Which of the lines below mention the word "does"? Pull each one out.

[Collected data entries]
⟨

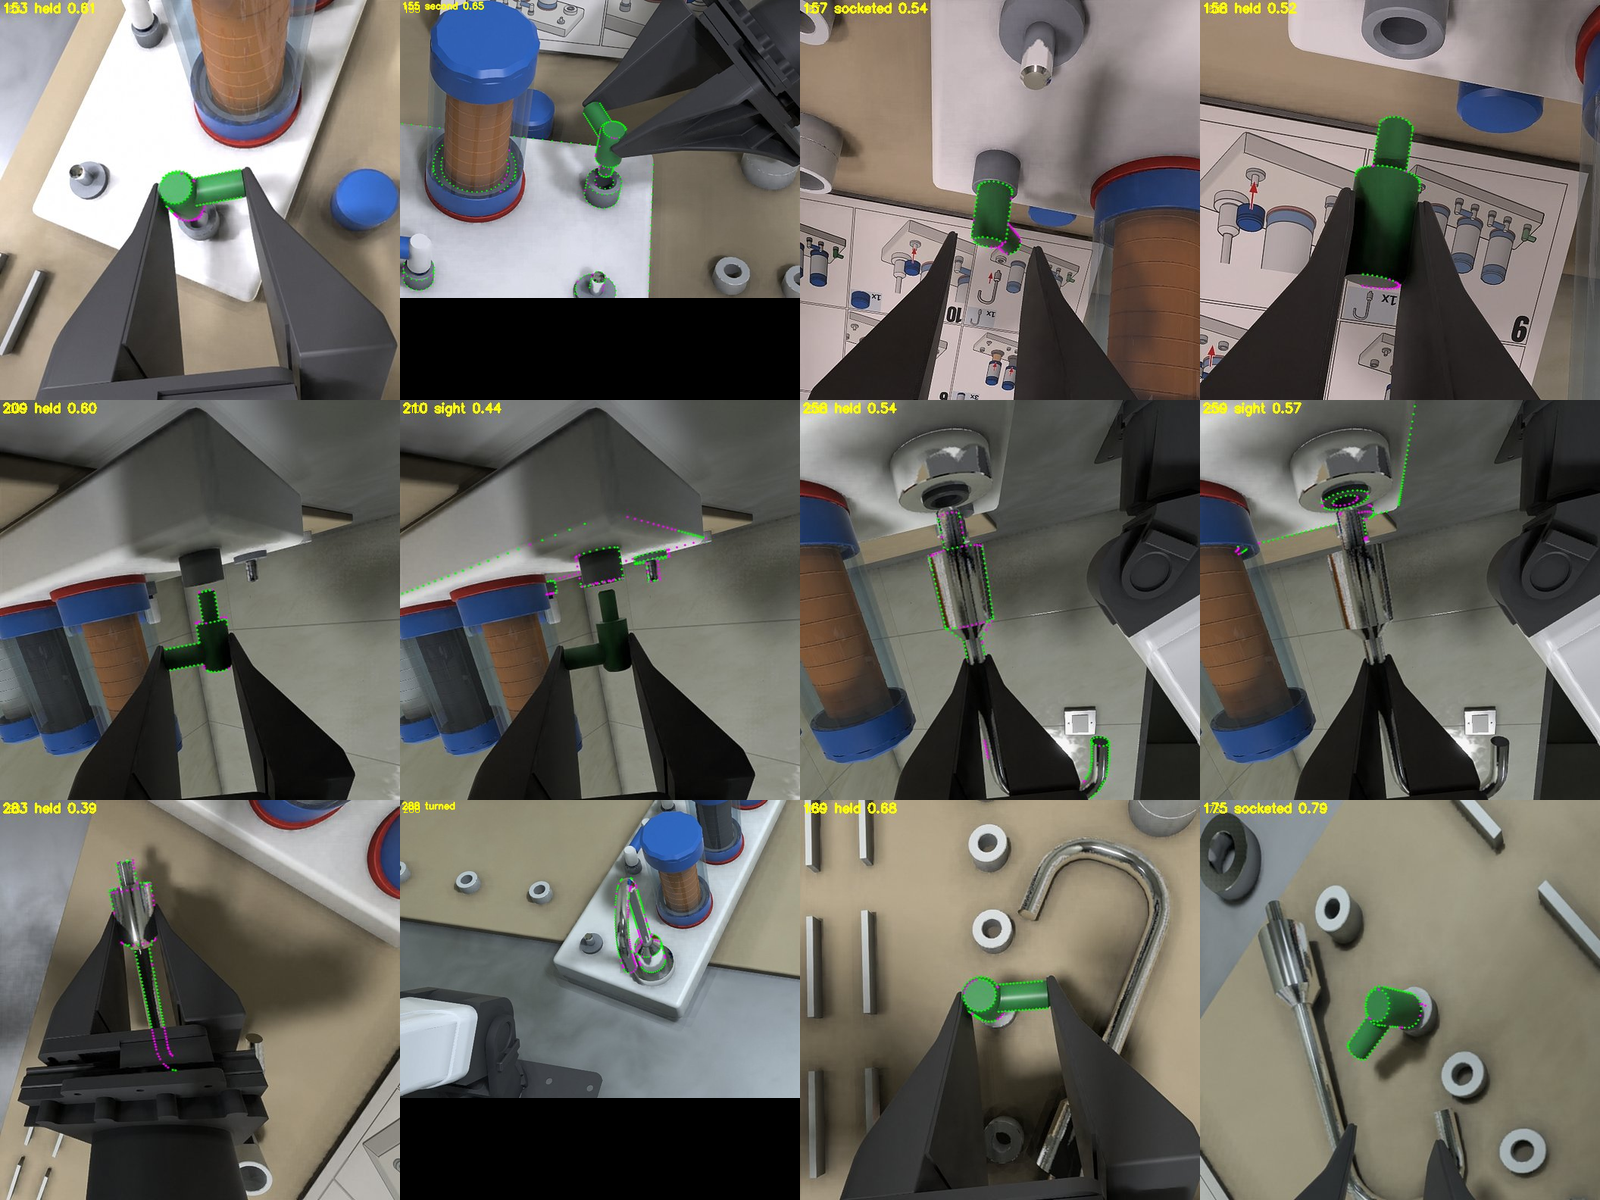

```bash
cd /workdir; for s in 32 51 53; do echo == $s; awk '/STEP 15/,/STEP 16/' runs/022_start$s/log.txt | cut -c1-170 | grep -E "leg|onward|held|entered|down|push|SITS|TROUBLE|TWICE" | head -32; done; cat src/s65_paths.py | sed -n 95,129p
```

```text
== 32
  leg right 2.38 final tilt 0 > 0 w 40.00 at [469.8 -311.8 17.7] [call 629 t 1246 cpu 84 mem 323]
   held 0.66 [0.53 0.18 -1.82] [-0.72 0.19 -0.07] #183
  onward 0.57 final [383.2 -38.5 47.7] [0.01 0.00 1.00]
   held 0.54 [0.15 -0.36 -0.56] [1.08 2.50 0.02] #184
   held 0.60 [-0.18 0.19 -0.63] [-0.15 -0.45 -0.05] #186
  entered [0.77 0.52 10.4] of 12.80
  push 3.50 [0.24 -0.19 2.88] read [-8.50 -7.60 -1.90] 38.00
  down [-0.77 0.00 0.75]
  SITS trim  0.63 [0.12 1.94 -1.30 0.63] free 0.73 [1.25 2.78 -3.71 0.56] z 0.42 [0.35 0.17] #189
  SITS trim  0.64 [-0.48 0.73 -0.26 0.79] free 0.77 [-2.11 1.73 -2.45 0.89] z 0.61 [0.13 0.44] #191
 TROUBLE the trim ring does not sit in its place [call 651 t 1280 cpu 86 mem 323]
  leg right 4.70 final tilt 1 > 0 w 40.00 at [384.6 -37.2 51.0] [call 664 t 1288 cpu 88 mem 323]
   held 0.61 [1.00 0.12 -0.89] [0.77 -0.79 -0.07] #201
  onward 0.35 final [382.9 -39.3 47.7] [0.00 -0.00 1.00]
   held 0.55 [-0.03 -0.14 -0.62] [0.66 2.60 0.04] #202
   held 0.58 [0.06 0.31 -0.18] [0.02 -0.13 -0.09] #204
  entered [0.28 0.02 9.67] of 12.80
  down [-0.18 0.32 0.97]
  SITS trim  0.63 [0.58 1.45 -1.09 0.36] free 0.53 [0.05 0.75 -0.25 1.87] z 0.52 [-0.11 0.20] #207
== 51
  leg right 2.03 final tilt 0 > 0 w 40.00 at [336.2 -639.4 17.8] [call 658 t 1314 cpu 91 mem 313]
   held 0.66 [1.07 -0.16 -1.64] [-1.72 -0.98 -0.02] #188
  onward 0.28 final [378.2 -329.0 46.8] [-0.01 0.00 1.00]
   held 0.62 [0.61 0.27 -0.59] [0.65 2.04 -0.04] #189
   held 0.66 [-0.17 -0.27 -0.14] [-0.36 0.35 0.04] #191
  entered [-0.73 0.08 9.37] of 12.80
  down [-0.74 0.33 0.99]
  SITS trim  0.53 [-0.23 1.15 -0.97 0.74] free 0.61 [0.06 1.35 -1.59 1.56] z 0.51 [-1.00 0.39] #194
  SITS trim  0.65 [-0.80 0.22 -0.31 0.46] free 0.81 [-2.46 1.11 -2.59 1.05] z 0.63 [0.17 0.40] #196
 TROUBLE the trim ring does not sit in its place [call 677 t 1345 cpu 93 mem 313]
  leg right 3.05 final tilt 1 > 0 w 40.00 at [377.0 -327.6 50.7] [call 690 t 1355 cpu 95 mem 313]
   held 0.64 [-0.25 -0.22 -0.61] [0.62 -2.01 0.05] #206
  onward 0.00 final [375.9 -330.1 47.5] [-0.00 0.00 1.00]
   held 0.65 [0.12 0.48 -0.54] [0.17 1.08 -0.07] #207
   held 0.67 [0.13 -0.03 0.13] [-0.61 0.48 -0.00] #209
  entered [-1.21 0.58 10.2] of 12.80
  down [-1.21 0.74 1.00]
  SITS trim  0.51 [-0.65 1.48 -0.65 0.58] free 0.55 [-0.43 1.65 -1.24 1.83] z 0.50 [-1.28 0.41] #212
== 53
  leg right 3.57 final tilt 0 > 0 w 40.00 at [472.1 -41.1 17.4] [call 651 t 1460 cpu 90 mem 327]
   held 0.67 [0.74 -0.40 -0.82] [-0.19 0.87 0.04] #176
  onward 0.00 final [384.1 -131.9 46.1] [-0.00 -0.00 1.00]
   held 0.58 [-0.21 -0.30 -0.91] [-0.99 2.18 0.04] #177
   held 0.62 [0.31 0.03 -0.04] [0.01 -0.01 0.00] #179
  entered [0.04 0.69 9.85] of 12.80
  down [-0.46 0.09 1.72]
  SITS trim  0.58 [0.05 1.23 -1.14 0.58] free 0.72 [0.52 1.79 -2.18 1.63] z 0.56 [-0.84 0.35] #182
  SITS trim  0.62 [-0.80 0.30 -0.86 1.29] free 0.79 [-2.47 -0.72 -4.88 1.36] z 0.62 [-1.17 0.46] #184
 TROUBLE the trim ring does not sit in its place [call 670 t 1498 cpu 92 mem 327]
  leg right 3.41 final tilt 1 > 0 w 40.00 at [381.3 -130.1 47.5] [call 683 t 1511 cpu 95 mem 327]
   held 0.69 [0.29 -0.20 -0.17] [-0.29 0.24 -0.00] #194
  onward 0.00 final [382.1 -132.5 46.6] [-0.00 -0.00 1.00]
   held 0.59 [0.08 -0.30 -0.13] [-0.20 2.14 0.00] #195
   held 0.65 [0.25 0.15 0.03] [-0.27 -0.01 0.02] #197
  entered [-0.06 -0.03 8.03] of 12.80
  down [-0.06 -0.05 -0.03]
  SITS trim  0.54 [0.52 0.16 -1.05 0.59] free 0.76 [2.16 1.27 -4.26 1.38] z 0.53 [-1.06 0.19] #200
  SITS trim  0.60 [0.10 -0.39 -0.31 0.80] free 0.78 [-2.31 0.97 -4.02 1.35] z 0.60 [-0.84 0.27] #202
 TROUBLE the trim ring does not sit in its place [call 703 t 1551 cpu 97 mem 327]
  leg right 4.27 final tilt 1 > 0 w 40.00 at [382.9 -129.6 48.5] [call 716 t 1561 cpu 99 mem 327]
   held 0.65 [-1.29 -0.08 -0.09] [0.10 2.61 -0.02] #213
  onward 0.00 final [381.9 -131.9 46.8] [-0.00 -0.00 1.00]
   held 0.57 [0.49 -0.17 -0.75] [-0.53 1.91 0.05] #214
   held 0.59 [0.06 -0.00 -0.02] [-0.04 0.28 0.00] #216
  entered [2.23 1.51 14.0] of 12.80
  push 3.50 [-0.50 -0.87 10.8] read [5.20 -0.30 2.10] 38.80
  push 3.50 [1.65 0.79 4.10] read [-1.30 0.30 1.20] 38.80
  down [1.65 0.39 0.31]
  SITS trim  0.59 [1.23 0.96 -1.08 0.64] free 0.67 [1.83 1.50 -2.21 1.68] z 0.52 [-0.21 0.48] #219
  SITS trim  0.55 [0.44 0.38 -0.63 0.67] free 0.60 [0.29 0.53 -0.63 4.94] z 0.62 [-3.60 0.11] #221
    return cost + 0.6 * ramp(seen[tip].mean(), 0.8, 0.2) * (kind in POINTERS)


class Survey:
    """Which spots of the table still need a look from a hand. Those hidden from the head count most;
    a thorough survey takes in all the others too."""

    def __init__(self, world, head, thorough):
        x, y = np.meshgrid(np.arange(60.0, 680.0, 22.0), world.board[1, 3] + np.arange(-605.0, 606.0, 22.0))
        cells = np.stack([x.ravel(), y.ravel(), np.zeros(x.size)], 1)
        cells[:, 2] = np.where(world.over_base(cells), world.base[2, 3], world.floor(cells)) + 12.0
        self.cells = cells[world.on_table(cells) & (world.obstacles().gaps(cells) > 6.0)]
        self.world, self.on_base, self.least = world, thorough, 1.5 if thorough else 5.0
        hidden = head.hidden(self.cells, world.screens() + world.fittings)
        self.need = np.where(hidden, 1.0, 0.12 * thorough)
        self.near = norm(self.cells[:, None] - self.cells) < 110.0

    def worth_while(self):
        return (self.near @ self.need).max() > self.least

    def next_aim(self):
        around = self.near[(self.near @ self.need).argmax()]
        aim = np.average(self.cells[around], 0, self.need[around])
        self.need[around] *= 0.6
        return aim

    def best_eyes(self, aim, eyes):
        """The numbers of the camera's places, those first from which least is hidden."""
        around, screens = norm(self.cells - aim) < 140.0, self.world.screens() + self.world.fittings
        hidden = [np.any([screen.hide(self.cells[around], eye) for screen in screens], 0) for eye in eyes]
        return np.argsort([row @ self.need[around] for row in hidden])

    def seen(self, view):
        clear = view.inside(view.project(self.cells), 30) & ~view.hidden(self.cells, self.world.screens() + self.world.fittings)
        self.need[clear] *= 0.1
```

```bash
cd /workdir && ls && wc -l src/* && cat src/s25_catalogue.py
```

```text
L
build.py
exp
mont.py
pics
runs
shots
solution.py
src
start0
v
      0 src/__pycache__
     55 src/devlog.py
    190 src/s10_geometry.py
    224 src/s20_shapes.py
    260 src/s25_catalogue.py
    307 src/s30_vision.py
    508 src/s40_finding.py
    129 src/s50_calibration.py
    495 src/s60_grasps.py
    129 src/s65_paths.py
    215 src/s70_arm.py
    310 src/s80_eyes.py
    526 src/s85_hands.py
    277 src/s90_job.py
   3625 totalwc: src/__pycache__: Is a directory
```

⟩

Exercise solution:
 TROUBLE the trim ring does not sit in its place [call 651 t 1280 cpu 86 mem 323]
 TROUBLE the trim ring does not sit in its place [call 677 t 1345 cpu 93 mem 313]
 TROUBLE the trim ring does not sit in its place [call 670 t 1498 cpu 92 mem 327]
 TROUBLE the trim ring does not sit in its place [call 703 t 1551 cpu 97 mem 327]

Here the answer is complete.